A map showing the locations of burial mounds and earthworks in Wayne County, Indiana

Eighth Annual Report of the Geological Survey of Indiana, 1876
      The high table-lands of this county, and its deep canon-like river valleys, afforded the Mound Builders favorable sites for their settlements, and we constantly find the remains of a number of large and interesting earthworks and a great many mounds scattered along the bluffs of the streams. Prof. J.C. MacPherson, county superintendent of schools of Wayne County, has kindly furnished me with a sketch of these ancient works, and as he has given considerable attention to the study of archaeology, his report is a very valuable acquisition to our knowledge on this subject, and I take pleasure in presenting it to the public.

Observations on the Prehistoric Earthworks of Wayne County, Indiana”
     The surface of Wayne County presents many evidences of occupancy by the Mound Builders. Mounds are found in all parts of the county-situated on the uplands and along the courses of the streams. The plowshare has leveled many, and some have been removed in opening roads to the material used in making brick. Twenty-five mounds have been located on a map of the county prepared in connection with the geological report.

The works in the county seem to be a continuation southward from the works along White River in Randolph County, and follow the branches of the White Water. Perhaps, when all the works located in this part of the Ohio Valley are mapped, some systematic arrangement may be discovered.

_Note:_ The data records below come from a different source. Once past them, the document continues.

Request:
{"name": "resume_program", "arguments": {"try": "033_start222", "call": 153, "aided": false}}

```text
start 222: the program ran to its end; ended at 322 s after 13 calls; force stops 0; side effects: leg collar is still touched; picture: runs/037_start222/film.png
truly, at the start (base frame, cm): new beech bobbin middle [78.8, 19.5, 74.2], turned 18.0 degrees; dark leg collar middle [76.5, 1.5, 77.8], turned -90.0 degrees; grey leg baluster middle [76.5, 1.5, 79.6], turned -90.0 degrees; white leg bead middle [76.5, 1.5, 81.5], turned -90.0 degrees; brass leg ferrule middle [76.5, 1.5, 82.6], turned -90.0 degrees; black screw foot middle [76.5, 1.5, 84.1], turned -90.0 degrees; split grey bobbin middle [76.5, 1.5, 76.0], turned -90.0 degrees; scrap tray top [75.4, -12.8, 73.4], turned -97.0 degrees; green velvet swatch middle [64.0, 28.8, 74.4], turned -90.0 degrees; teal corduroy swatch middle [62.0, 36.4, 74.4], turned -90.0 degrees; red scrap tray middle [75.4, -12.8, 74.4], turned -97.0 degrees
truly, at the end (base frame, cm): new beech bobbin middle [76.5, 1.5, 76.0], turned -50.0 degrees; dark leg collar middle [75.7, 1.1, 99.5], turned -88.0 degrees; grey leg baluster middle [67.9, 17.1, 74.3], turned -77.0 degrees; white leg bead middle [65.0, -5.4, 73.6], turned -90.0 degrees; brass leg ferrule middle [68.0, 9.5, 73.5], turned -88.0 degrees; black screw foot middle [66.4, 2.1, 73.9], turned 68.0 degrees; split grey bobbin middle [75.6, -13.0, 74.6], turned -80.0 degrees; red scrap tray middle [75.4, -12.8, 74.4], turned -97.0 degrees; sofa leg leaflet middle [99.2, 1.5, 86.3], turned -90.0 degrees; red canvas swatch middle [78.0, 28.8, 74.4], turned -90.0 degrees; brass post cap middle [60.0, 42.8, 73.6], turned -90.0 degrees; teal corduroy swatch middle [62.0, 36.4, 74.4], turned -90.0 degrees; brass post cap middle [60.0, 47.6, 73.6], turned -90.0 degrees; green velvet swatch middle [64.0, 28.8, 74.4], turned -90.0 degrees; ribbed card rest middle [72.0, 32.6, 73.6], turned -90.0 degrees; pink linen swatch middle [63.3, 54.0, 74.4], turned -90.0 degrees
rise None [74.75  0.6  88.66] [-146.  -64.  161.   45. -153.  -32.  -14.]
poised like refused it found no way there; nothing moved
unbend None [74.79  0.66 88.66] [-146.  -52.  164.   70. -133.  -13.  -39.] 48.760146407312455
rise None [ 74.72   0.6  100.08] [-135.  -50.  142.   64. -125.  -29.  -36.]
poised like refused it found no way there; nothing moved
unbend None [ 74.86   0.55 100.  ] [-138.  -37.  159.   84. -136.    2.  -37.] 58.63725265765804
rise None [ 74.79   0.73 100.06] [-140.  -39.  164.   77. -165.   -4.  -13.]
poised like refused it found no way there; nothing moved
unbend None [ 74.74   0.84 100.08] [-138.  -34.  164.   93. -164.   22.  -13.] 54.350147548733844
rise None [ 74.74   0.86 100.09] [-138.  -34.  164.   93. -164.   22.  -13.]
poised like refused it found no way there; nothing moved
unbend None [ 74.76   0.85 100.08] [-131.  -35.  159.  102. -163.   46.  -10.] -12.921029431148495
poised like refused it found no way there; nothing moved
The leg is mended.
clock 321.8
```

Three miles north from Fountain City (formerly called Newport), on a rise overlooking the wooded valley of Noland’s fork, is a mound seventy-five feet in diameter, (section 19, township 18, range 15 east).

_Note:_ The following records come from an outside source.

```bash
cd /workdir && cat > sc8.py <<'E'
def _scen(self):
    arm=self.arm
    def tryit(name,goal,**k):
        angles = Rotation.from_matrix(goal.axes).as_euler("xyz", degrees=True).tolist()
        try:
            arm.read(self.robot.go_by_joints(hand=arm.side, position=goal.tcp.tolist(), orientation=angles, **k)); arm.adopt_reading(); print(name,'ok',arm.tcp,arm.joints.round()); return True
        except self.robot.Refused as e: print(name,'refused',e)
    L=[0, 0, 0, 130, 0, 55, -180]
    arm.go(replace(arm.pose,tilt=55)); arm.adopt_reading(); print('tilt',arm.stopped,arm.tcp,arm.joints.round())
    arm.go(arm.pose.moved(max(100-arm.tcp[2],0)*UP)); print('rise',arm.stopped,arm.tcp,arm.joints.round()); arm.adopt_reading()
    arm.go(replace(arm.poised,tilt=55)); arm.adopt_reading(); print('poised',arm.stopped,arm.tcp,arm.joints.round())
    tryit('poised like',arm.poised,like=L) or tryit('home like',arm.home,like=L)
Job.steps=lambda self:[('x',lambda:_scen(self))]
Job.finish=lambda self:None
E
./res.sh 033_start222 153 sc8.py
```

A slight undulation in this field still marks the site of this burial mound.  

Another is on the farm of Daniel Hough, adjoining Fountain City. A third is said to have been removed in making the principal street of that town.

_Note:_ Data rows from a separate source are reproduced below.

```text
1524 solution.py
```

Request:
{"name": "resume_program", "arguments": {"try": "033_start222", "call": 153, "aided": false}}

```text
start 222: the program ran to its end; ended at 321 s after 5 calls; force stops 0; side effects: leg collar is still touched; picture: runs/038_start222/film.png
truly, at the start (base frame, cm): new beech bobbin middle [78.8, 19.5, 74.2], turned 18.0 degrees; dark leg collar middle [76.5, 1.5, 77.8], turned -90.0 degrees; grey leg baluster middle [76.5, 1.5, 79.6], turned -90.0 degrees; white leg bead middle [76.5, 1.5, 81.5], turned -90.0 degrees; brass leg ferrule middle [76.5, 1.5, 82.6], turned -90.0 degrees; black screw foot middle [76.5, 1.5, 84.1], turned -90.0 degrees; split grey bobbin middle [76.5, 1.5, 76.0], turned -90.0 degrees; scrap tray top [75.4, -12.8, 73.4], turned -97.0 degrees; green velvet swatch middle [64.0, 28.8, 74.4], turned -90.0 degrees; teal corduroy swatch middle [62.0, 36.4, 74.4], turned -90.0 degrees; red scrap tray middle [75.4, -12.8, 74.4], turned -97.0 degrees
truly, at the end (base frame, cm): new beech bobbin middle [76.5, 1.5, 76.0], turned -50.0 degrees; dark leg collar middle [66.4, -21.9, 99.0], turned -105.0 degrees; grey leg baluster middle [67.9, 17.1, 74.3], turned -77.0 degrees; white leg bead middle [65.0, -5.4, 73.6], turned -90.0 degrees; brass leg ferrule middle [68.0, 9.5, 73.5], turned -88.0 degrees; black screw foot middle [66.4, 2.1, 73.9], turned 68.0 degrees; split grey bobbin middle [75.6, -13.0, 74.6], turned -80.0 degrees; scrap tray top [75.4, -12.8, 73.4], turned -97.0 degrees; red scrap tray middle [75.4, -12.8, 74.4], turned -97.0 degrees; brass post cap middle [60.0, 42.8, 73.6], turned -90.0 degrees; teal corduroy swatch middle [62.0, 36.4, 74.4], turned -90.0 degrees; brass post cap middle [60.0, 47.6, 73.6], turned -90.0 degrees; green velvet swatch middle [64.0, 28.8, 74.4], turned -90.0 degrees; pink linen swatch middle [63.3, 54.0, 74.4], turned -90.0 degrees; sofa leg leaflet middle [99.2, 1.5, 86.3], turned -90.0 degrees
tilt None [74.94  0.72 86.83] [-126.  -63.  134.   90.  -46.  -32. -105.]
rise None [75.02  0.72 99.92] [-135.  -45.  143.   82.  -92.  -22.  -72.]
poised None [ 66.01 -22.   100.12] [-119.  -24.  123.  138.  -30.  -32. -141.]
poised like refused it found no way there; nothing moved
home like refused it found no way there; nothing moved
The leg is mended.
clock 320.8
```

One mile northeast from Fountain City, on level ground, between Noland’s fork and a small tributary-Buck run-is an embankment enclosing eleven acres. The figure (Plate C) of this earthwork is a square with curved corners. The length on the inside of the embankment is 780 feet. The embankment has been plowed over for years, yet can be plainly traced. A gateway is discernible on the west side, and hollows are found in the vicinity, which some suppose were made by the builders when collecting material for the embankment. Since the accompanying map was made, a more careful survey has discovered the fact that the direction of the embankment is not due north and south, but at an angle, with the west side nearly parallel with the road.

Making the correction stated above about the position of the earthwork, if it was parallel to the road the gateway would be aligned to the summer solstice sunset and would again align to the west on the winter solstice sunrise.  

Undulations in this field are the only remnants of the once massive 50 feet wide earthen wall that enclosed this sacred temple.

A large mound stood two miles north from Chester (Section 4, Township 14, and Range 1 west). The greater part was removed in making the Arba road. A copper ring was found therein, and is now in the collection at Earlham College. (Judge N.R. Overman informs me that four copper bracelets were found. He has one in his cabinet. He also has three flint implements taken from this mound.)

Several mounds are situated in the neighborhood of Middleboro. Some have been opened, but no contents worthy of notice have been obtained.

One mile north from Richmond, on the Hoover farm, and in the vicinity, several small mounds were located. In one, when removed, was found a copper ornament.

The map shows two burial mounds and a square enclosure within the city limits of Richmond

One of the burial mounds near the square enclosure is still visible in some dense thickets. The mound is unique in that a graded way leads to second terrace below.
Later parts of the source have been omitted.